I questioned a number of things starting with his methodology of “stock with default options” installation method, what the Hell does that mean? Comparing two operating systems in Beta develpment against a “production ready” OS that is compiled in its entirety with no mention of compiler flags. And to top it off, use a filesystem that is recommended by MySQL (ReiserFS), while it is an option it certainly isn’t the default! Explain to us just how this is better than Sun’s offering? And lets not forget the classic line “I’m going to teach you how to benchmark your system using MySQL” and forget to mention that when you compile MySQL you have to use “–enable-thread-safe-client” or sysbench will not work.
Actually no, Solaris did not come out that well, Tony made the claim that in the 10 million row test that he had to use forcedirectio in order to get better results.

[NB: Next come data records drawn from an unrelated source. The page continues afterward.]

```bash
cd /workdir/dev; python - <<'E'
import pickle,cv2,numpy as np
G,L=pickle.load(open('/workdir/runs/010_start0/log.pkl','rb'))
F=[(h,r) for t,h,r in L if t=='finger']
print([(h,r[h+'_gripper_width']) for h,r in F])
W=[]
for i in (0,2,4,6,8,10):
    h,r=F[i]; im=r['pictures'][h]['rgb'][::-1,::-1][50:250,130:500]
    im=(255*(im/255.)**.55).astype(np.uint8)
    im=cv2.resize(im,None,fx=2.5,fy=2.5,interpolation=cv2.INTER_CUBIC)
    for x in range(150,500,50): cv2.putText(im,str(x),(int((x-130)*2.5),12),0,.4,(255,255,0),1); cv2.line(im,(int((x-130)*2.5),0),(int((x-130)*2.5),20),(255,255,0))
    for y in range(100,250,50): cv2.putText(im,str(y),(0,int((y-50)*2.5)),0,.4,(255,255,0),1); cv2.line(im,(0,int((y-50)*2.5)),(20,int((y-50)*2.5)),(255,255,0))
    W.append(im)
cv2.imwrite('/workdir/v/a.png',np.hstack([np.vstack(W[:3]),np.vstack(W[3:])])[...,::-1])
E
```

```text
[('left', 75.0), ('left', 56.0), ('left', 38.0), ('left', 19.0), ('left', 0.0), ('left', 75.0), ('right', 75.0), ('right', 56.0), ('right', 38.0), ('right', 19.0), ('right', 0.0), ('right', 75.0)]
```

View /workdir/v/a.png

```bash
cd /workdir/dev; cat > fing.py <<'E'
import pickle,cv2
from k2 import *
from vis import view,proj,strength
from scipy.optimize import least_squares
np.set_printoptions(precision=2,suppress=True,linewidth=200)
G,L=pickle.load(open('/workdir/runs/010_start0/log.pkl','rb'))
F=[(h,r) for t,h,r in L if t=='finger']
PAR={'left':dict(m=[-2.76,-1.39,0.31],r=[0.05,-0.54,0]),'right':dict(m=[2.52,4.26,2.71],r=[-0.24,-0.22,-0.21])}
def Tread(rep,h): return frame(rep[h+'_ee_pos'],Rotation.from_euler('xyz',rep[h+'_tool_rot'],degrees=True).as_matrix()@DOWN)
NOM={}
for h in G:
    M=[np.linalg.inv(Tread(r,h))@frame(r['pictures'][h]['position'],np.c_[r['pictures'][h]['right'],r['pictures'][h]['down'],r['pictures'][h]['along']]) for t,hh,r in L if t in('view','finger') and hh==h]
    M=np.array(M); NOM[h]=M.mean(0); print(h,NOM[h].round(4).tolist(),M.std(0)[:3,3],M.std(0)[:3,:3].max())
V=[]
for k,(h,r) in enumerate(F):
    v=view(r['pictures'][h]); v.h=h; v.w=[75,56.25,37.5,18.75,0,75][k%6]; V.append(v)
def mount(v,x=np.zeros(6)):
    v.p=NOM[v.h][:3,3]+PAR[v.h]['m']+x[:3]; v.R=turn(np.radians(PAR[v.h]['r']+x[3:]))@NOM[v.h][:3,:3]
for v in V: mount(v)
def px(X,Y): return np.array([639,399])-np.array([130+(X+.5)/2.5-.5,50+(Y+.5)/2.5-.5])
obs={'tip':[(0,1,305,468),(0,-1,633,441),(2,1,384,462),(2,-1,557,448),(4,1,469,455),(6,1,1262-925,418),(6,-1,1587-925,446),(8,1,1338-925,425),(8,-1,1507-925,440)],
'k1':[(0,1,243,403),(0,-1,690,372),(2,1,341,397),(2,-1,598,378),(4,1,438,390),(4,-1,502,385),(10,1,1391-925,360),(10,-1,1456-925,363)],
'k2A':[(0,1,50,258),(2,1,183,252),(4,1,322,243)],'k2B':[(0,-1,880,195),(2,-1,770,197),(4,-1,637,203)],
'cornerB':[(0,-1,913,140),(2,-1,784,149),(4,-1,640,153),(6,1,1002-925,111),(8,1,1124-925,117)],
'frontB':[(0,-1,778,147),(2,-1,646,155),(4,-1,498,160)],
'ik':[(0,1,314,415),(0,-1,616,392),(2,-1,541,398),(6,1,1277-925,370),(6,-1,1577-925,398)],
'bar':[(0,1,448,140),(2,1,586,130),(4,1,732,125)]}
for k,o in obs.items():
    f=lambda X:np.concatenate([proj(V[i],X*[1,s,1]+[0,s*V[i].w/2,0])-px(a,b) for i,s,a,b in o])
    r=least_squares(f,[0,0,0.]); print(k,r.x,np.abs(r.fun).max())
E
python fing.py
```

In all of the MySQL testing I have done, the only time I even came close to approaching Tony’s “problem” results is when I tried to duplicate the 10 million row test at home as he did it. The /usr partition was close to full when I ran the test, no wonder the results sucked. And this is using the same “methodology” as Tony, the closest he came to mentioning a problem is when he said that some tests took almost an hour to complete. If nothing else a person reading the article not familiar with Solaris would come away with the idea that MySQL performs poorly unless you use forcedirectio. But then most people don’t install a database on a 7 GB /usr partition either.
No I got flamed because I had the audacity to question a questionable benchmark article and despite numerous attempts to point out various problems with the article and its results, I was shouted down because “Linux won”, what bullshit.
Actually it would not take all that much more time to spell out what was done and why, but people would have to demand it. Instead, the vast majority of readers don’t question anything and just blithely agree with almost anything tossed in front of them.